Ante el desconocimiento de qué pudo matar a todos esos hombres —quedando así un país completamente lleno de mujeres, un matriarcado forzado como nunca hubo otro igual— y al no saber por tanto si se trata de algo en el ambiente que pudiera haber desaparecido, surgen muchas dudas al descubrirse que esto solamente había afectado a los habitantes de la Tierra que estaban en el planeta en ese momento, como recordaréis si leisteis el segundo volumen. Con esto, quiero decir, que quieren estuvieran en el espacio, los astronautas, aún seguían con vida y, de hecho, en este tercer tomo aterriza una nave, la única que estaba de expedición, y lo hace con dos varones y una mujer, centrándose gran parte del tomo en un conflicto armado entre el grupo de Yorick y otras mujeres que no quieren que ningún otro hombre sobreviva, aun sin saber si lo harían igualmente simplemente por el hecho de salir de su nave sin su escafandra.

Sin embargo, no todo se queda en los posibles supervivientes del espacio, sino que hay un par de capítulos para relajarnos un poco, en los que se cuenta la historia de un pequeño grupo de teatro, para prepararnos antes del plato fuerte, un final que una vez más me ha dejado mordiéndome las uñas esperando al siguiente tomo.

En este tercer tomo de Y: el último hombre se juega muy bien con el ritmo narrativo y con la intensidad que meter en cada una de las viñetas en las que se nos quiera dejar con los ojos abiertos, ya no solo por el momento de que pase tal o cual cosa, sino por cómo va acompañado de una ilustración que enfatiza lo que está contándosenos. No solo no desciende el interés por la serie tras los dos primeros números, sino que se mantiene al mismo nivel, entendiendo que algunos de los hechos son necesarios para que la historia tengan interés, pero sintiéndolo bastante por Yorick al haber empatizado, desde un primer momento, con un hombre tan sencillo y normal como él.

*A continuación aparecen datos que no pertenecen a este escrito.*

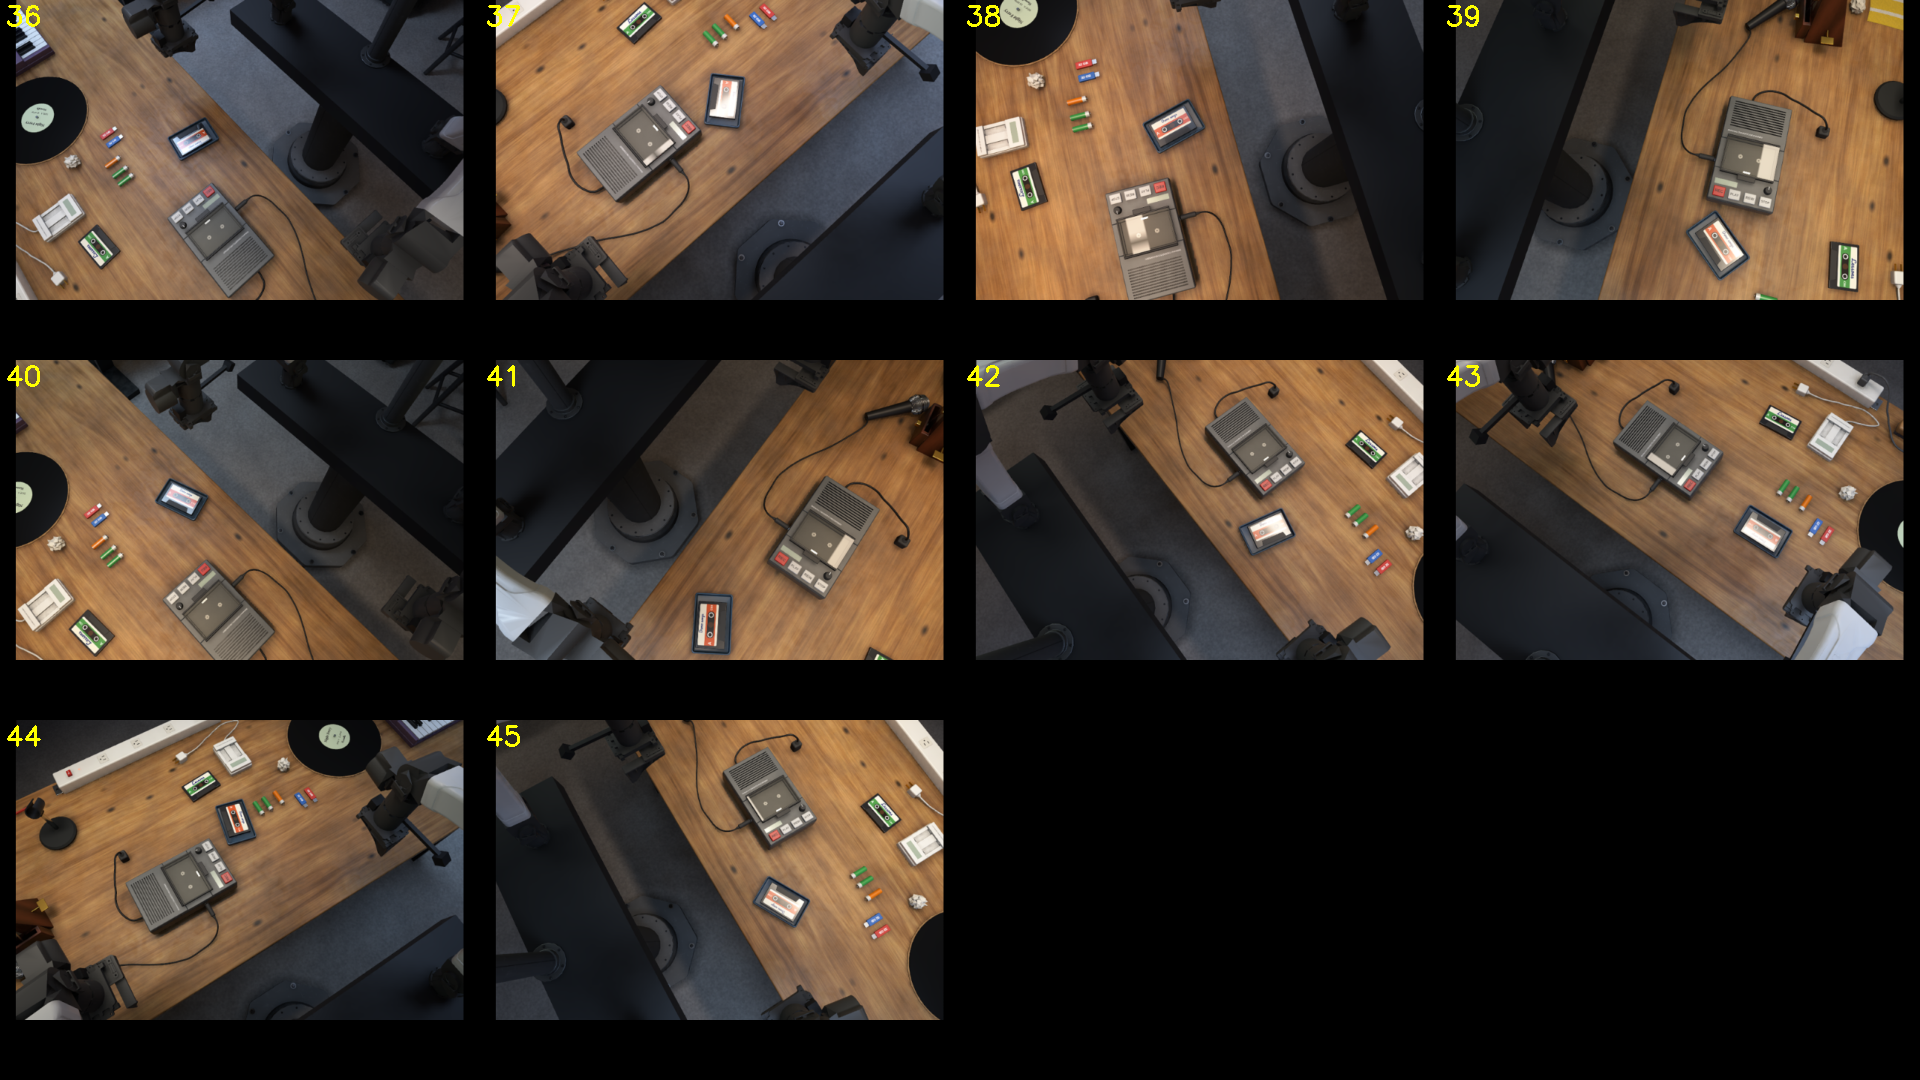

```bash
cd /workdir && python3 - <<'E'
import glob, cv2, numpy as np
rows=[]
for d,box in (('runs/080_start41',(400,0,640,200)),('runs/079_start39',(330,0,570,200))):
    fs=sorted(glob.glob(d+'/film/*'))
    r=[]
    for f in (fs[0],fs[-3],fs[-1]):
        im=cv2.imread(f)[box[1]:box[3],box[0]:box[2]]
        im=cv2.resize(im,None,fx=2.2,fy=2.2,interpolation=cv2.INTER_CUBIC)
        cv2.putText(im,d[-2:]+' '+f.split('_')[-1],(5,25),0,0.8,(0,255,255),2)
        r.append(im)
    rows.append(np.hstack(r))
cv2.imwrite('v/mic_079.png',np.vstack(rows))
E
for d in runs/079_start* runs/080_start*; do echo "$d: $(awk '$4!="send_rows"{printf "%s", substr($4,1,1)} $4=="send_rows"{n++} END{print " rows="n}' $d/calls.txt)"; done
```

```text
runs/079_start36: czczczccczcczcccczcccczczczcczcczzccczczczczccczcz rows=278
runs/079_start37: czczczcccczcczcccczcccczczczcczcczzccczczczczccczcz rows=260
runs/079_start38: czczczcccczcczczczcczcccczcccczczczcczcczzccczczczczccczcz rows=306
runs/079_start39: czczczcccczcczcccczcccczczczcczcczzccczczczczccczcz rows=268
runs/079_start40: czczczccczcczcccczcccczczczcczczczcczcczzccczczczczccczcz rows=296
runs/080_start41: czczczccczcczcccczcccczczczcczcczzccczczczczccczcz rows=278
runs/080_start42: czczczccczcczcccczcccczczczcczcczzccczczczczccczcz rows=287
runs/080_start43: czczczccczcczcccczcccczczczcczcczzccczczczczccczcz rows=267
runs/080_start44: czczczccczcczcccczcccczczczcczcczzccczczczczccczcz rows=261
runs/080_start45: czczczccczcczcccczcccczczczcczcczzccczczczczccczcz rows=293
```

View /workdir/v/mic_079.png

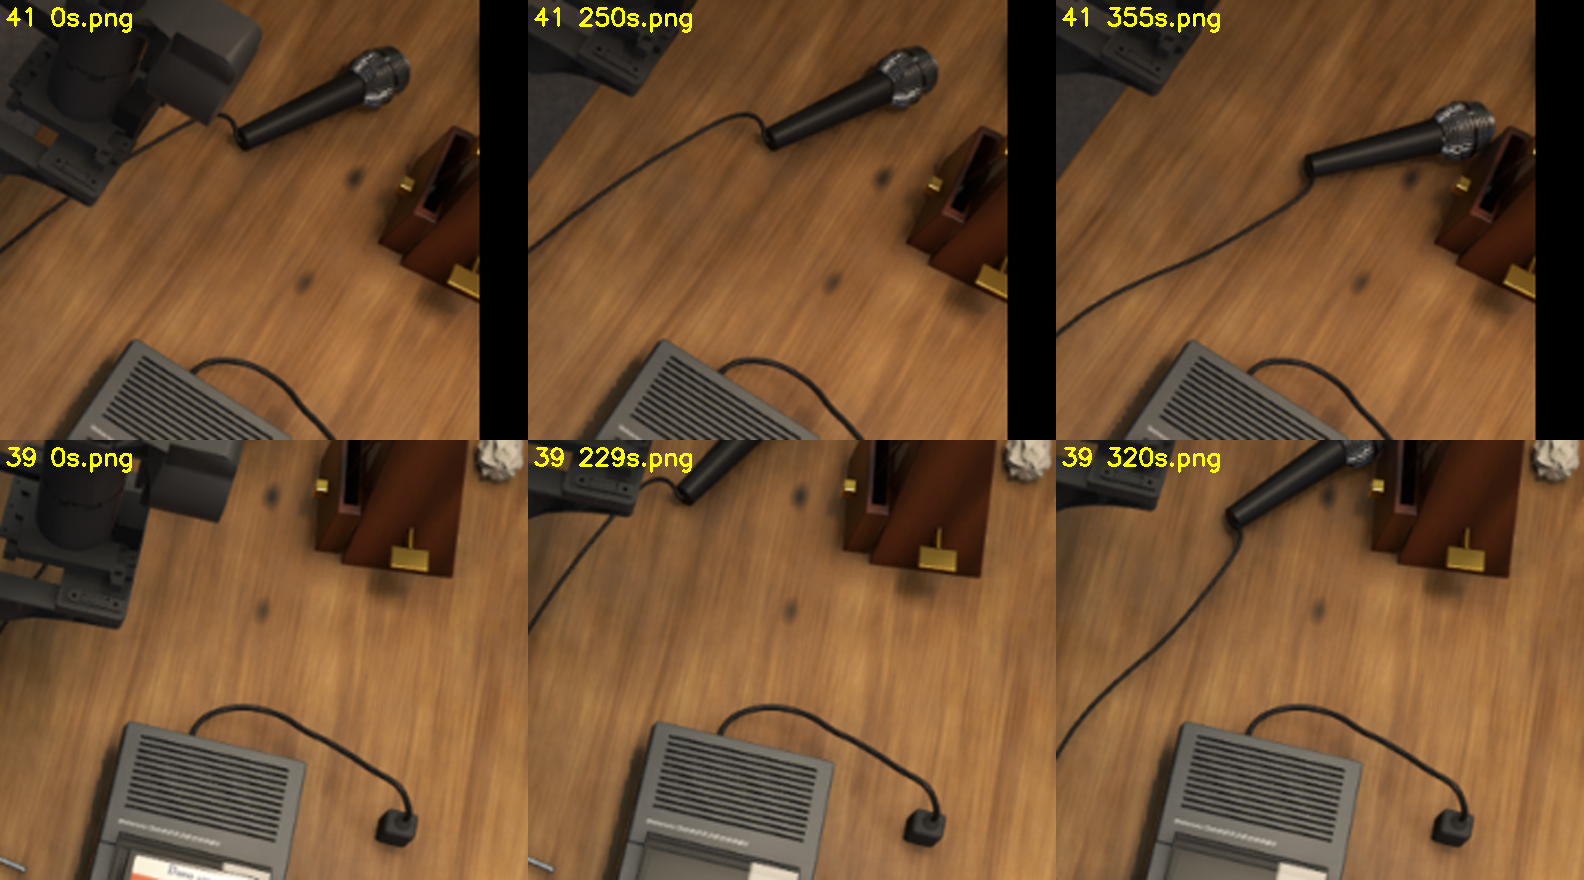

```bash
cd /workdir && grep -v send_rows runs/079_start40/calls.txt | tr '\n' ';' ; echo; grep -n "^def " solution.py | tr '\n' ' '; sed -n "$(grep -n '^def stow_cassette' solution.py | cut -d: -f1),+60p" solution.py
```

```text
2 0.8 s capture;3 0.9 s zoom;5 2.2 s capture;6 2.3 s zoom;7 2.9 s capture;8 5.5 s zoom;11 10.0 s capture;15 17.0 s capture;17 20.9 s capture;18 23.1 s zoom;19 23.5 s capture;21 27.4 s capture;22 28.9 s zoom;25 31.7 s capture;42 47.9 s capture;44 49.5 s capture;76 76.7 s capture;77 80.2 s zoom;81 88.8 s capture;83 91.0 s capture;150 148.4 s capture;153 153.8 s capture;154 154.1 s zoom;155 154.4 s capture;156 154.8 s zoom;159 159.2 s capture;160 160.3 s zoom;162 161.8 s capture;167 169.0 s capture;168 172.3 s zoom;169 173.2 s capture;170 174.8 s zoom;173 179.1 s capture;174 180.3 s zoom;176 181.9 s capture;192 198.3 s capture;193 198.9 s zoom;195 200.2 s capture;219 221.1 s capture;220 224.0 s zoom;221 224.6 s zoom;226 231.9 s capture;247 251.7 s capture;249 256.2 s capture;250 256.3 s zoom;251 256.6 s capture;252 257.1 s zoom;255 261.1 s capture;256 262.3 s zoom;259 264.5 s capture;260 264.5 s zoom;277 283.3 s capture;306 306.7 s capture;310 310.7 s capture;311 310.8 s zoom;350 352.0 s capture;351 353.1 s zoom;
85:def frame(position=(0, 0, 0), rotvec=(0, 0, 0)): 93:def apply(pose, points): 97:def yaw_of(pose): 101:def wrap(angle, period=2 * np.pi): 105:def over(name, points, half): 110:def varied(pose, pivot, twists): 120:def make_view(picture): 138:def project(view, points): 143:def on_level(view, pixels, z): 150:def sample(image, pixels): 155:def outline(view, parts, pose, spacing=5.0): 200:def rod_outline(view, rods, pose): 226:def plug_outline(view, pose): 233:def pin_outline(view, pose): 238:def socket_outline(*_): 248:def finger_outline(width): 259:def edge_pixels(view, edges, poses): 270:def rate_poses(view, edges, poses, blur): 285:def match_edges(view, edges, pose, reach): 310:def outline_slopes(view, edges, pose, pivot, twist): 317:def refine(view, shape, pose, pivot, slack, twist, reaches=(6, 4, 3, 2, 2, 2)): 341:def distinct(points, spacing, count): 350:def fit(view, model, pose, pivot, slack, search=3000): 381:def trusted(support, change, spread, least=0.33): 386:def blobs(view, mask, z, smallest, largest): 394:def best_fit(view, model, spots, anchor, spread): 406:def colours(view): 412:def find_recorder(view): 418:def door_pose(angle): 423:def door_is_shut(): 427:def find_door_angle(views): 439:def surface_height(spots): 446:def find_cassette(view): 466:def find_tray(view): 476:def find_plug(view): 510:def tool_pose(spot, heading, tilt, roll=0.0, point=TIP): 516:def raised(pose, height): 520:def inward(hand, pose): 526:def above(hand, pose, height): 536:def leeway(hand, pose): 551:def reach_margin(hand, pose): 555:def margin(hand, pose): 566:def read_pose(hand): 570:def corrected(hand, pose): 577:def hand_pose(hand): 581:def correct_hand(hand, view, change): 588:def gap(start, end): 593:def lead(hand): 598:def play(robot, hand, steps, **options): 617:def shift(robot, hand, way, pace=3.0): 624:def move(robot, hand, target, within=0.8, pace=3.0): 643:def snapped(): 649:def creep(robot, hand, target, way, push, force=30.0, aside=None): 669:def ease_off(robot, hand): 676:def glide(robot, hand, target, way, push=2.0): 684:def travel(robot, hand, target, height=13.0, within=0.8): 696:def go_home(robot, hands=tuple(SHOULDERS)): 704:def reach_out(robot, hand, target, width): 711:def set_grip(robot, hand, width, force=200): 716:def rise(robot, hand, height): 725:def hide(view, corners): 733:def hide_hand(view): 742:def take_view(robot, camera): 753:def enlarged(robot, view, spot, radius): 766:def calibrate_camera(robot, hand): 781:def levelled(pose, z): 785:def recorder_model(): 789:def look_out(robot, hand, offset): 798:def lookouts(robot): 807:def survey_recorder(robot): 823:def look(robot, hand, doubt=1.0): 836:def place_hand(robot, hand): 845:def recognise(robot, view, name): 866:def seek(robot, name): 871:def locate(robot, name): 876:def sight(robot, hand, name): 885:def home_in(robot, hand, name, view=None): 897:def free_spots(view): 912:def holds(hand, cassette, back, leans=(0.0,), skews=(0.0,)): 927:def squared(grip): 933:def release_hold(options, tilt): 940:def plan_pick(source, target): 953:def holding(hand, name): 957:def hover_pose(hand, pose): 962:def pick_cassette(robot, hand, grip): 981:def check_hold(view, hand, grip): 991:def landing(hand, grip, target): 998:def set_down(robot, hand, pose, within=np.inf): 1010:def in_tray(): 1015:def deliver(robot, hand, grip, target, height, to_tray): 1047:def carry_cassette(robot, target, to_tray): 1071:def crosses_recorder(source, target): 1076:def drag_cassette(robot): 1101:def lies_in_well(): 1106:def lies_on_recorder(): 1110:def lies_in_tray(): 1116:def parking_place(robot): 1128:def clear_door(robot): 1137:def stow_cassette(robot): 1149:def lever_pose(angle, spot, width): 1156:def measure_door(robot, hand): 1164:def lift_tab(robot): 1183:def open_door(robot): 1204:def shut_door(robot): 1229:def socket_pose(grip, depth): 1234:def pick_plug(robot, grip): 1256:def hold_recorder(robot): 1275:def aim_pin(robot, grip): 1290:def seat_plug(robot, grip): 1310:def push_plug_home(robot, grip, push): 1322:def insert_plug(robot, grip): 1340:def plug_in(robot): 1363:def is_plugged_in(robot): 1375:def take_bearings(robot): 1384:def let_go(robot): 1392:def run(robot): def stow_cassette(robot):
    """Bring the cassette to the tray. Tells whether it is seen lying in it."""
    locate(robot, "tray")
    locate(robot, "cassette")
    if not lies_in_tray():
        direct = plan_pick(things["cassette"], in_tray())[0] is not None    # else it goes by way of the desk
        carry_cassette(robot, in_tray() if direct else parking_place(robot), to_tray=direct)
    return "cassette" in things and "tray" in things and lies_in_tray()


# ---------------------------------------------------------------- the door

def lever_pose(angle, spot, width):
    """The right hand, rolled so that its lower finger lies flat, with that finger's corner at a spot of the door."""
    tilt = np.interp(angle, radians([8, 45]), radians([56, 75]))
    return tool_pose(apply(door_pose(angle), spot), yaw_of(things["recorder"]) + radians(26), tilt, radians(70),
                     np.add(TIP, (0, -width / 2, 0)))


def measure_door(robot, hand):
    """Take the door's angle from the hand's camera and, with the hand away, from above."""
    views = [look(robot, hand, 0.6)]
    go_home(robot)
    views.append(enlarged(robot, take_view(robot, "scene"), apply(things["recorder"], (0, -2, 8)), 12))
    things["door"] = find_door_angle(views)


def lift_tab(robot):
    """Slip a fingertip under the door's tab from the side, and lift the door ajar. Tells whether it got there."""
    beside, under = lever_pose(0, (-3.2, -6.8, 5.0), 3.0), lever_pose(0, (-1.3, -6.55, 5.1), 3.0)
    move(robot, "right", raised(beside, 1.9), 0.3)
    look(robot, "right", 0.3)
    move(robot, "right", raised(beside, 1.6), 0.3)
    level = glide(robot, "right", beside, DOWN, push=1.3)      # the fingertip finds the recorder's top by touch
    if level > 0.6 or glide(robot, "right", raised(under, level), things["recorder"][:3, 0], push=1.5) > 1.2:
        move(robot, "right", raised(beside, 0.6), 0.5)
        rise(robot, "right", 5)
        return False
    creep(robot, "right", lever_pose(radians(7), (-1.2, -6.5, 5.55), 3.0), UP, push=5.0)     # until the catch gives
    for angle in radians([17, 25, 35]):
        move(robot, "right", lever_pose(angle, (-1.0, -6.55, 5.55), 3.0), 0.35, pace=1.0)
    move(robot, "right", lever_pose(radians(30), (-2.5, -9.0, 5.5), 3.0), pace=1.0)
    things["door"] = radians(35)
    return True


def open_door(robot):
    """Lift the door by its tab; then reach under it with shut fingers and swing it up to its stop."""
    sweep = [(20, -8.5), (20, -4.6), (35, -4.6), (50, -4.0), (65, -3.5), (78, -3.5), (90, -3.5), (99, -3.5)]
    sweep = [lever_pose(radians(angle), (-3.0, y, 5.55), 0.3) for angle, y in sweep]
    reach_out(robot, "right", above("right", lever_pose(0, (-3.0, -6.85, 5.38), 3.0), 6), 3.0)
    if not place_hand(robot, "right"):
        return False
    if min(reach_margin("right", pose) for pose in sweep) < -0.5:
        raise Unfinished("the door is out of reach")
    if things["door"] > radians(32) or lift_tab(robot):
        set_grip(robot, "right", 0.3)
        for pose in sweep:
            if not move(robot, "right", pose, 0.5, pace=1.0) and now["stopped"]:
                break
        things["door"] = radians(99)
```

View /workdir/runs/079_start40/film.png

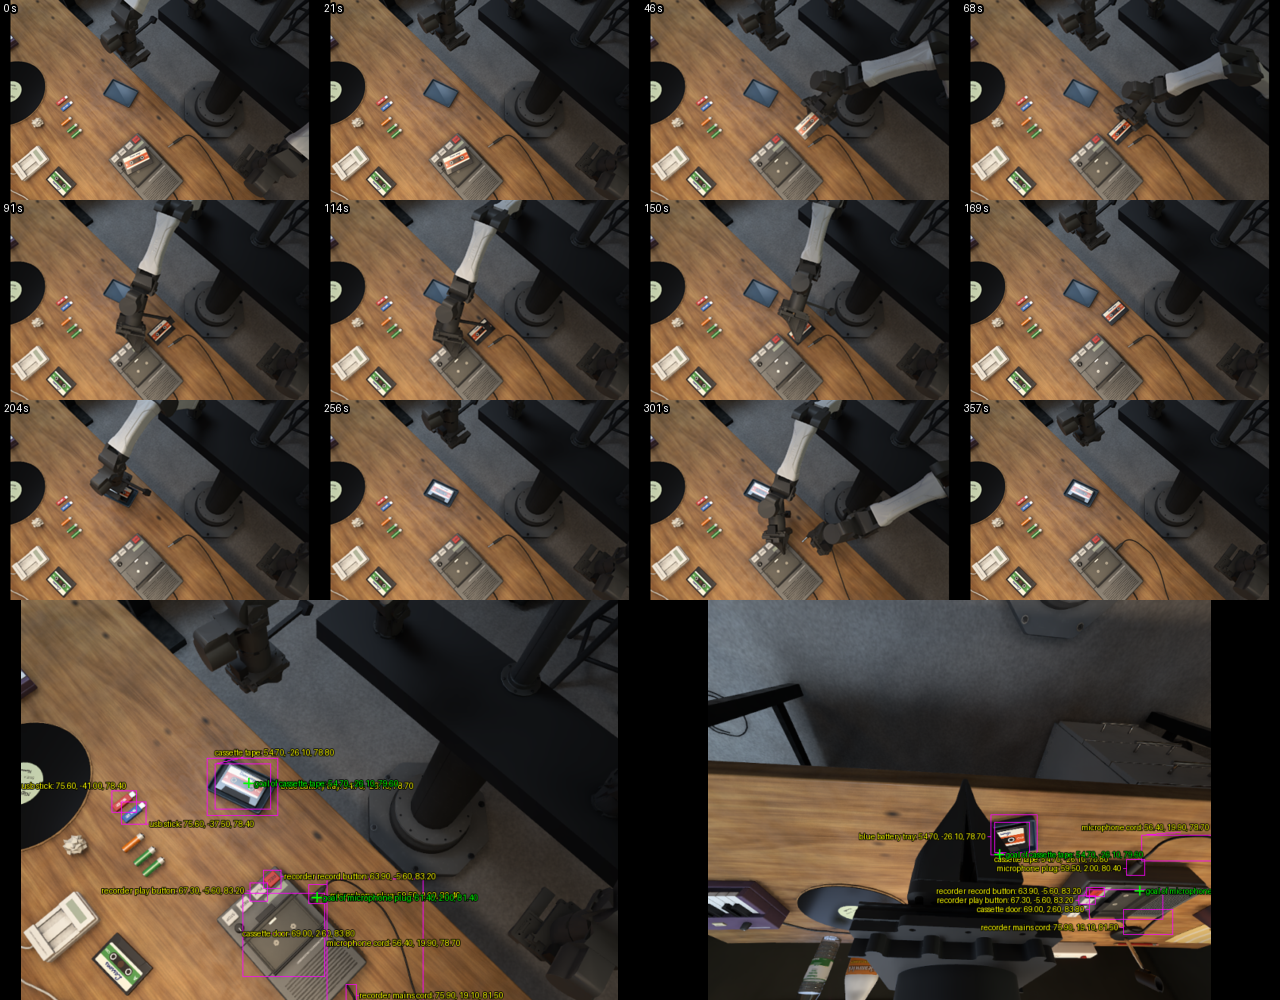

El amor de Shakespeare por los autores, que dicen que tenían los padres de Yorick y su hermana, es tal que se refleja también en los episodios teatrales de este tercer tomo y, para los que también adoren a este dramaturgo eso es tan solo un pequeño punto más de este cómic para adultos en el que no hay superhéroes ni escenas fantasiosas imposibles, sino un mundo que podría estar en la última generación de seres vivos para los que haga falta tanto un macho como una hembra.

Una vez más, os invito a que leáis el tomo (y los anteriores) y dejéis vuestros comentarios sobre lo que os ha parecido, ya que su historia da para debatir sin descanso y no son pocas las hipótesis que cada uno pueda tener sobre lo que vaya a ocurrir más adelante.